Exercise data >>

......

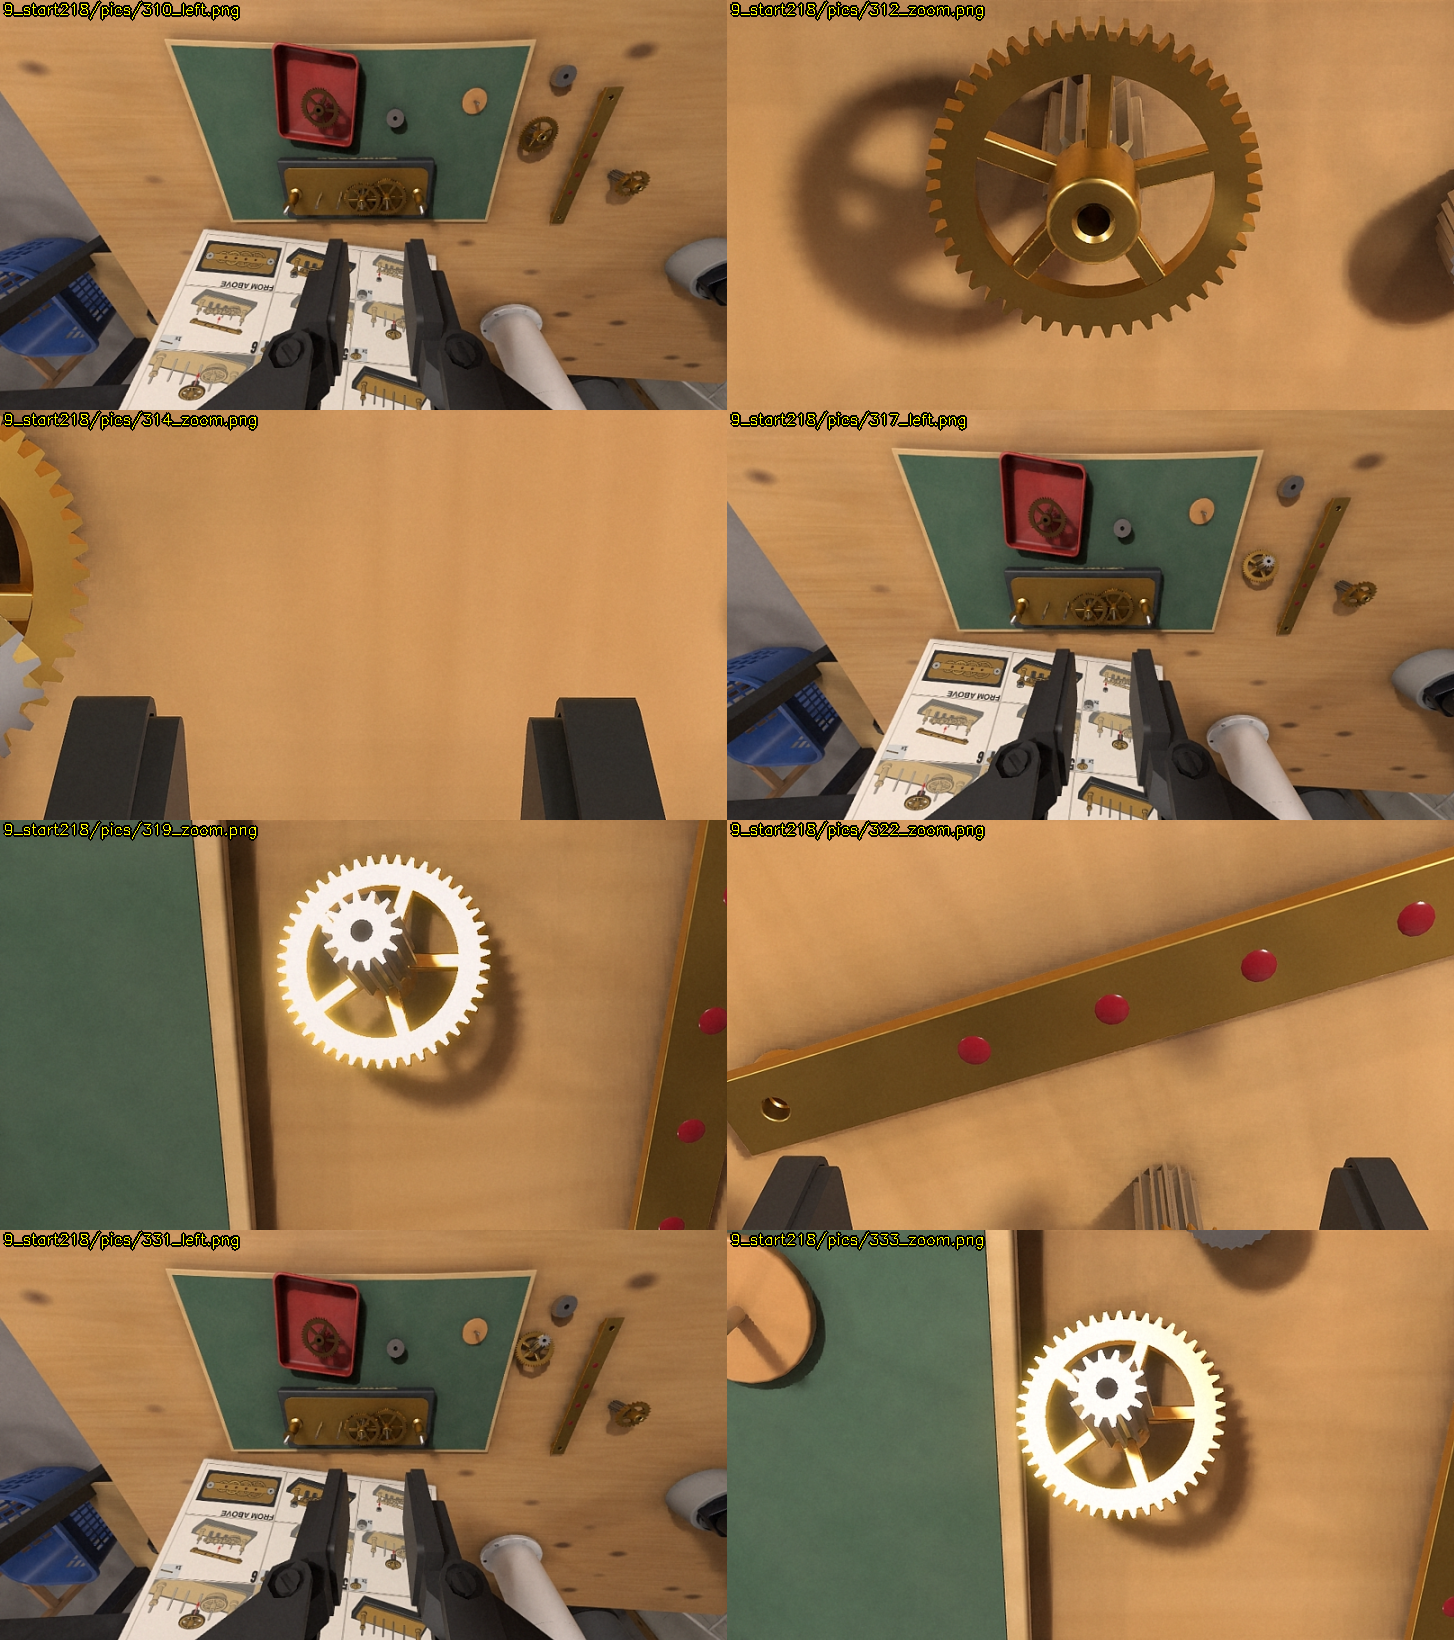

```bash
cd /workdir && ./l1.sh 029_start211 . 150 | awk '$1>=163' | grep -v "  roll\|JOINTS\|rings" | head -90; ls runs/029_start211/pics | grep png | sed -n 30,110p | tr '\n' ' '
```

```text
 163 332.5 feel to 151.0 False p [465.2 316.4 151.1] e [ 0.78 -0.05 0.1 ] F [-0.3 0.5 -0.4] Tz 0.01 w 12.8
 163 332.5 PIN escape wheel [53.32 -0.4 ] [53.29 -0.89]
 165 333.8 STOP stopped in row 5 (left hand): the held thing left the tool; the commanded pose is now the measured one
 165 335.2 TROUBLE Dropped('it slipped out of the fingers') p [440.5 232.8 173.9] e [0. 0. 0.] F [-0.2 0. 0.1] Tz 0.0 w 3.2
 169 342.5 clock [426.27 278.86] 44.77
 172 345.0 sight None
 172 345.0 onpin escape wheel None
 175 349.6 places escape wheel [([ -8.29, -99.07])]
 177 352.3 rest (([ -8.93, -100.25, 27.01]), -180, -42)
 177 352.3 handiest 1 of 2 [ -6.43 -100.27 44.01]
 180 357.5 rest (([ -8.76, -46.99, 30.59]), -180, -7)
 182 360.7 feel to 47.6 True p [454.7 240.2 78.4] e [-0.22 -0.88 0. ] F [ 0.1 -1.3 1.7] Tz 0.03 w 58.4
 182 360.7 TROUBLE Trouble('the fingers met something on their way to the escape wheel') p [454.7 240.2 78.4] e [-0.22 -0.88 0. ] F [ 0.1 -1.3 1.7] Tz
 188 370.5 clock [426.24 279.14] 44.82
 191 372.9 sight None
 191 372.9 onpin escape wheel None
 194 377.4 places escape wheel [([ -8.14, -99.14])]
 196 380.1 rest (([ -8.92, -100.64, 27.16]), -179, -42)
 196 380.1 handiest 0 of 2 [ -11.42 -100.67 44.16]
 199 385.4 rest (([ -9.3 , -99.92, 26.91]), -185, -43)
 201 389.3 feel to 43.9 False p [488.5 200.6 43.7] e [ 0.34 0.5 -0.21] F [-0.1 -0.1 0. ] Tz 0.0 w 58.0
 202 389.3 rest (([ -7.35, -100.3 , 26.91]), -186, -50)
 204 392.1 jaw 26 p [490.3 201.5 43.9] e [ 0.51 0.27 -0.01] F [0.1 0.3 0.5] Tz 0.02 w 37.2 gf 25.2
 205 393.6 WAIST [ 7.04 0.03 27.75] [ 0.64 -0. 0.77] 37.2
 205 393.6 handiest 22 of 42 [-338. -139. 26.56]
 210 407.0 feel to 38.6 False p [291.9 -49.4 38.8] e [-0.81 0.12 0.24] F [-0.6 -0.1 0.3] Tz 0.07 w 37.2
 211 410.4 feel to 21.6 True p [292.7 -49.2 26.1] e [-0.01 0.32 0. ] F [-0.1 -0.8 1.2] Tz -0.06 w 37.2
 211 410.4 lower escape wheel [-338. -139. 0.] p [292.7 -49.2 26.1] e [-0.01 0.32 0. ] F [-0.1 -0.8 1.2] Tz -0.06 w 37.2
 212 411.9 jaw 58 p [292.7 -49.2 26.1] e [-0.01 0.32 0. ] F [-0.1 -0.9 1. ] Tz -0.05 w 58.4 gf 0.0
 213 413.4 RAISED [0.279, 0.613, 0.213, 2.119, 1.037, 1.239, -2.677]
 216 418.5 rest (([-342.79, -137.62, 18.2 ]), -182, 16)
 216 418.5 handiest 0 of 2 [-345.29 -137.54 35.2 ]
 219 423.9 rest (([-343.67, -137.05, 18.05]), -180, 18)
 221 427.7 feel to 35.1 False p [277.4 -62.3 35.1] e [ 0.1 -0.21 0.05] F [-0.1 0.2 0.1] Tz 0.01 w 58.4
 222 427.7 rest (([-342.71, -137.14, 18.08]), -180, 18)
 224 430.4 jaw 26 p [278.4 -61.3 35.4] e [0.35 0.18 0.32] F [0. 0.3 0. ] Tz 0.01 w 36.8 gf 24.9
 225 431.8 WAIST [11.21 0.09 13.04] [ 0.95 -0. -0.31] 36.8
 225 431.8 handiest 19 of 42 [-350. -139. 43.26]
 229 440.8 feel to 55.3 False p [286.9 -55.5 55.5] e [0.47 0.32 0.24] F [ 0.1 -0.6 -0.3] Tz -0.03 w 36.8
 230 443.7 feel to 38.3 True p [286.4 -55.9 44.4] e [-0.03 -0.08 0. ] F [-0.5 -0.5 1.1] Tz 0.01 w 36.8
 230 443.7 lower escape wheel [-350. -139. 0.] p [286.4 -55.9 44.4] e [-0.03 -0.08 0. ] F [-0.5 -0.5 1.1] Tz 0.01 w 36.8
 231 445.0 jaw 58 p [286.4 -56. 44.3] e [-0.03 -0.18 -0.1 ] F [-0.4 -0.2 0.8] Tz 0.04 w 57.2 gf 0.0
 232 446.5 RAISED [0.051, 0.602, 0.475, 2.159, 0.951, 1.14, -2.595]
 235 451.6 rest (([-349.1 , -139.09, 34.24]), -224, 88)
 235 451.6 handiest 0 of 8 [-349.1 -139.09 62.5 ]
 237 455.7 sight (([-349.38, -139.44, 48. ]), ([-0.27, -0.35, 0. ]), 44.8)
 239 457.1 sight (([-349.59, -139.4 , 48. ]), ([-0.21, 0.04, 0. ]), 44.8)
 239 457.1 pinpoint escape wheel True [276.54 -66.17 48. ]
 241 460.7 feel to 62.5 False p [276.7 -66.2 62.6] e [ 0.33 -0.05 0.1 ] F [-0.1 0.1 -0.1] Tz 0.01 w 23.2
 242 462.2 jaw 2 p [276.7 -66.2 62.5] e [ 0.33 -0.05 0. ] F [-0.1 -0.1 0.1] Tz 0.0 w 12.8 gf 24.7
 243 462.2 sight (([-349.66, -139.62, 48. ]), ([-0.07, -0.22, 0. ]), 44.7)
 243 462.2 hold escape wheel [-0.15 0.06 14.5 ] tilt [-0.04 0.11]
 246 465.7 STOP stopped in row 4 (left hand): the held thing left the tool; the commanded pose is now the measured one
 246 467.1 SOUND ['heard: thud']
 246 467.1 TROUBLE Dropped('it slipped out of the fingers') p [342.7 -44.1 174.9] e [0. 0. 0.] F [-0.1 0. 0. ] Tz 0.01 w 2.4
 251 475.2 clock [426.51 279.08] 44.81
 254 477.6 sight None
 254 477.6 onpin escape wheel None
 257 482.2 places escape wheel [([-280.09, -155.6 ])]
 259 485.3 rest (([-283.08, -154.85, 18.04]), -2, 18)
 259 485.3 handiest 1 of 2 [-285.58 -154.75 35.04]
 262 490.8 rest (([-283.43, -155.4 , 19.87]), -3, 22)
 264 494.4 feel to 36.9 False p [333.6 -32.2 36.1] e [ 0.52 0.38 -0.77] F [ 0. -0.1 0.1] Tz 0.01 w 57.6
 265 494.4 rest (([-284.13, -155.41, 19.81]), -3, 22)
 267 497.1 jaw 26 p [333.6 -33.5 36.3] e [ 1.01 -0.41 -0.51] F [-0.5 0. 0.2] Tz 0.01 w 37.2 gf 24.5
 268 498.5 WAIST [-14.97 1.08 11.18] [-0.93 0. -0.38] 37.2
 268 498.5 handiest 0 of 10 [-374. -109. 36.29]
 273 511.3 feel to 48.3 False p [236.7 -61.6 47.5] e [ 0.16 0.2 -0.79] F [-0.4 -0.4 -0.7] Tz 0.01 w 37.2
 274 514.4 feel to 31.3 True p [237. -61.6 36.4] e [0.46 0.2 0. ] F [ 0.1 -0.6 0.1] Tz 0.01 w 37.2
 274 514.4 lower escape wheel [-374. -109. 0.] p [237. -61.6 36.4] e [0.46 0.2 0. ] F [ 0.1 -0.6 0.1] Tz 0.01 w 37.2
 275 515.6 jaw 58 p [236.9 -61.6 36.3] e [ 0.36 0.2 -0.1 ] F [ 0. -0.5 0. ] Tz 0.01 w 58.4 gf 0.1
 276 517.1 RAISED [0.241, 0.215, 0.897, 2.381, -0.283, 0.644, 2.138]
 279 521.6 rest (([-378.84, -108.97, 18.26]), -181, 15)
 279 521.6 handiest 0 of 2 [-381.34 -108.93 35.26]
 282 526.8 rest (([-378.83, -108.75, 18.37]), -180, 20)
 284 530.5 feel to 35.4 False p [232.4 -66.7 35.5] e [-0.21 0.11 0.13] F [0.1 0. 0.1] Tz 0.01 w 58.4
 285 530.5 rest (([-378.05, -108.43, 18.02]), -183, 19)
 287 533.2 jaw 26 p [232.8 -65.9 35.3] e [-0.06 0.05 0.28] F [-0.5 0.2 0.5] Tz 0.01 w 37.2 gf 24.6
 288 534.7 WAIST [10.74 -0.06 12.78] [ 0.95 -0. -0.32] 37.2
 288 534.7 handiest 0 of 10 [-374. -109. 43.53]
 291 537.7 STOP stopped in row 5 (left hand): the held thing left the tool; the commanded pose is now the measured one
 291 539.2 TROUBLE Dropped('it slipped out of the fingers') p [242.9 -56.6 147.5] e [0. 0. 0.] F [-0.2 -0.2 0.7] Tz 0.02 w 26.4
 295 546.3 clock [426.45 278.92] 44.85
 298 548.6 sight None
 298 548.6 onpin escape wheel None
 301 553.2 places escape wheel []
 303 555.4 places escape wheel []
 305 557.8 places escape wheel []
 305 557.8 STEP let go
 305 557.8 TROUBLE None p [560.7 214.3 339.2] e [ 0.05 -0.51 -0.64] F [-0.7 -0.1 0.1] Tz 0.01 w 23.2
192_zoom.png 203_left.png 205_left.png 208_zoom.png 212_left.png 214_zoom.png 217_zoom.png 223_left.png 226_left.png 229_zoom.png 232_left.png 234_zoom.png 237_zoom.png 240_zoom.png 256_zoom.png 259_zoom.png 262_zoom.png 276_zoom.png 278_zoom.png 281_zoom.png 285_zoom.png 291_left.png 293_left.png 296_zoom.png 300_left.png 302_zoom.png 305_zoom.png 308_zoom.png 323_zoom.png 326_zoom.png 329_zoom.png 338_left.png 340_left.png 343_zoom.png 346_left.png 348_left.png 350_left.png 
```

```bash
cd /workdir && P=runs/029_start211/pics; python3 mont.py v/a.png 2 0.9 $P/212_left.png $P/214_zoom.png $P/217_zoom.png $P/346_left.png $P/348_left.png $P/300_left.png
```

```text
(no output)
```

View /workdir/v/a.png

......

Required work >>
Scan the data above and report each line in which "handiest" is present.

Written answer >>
 177 352.3 handiest 1 of 2 [ -6.43 -100.27 44.01]
 196 380.1 handiest 0 of 2 [ -11.42 -100.67 44.16]
 205 393.6 handiest 22 of 42 [-338. -139. 26.56]
 216 418.5 handiest 0 of 2 [-345.29 -137.54 35.2 ]
 225 431.8 handiest 19 of 42 [-350. -139. 43.26]
 235 451.6 handiest 0 of 8 [-349.1 -139.09 62.5 ]
 259 485.3 handiest 1 of 2 [-285.58 -154.75 35.04]
 268 498.5 handiest 0 of 10 [-374. -109. 36.29]
 279 521.6 handiest 0 of 2 [-381.34 -108.93 35.26]
 288 534.7 handiest 0 of 10 [-374. -109. 43.53]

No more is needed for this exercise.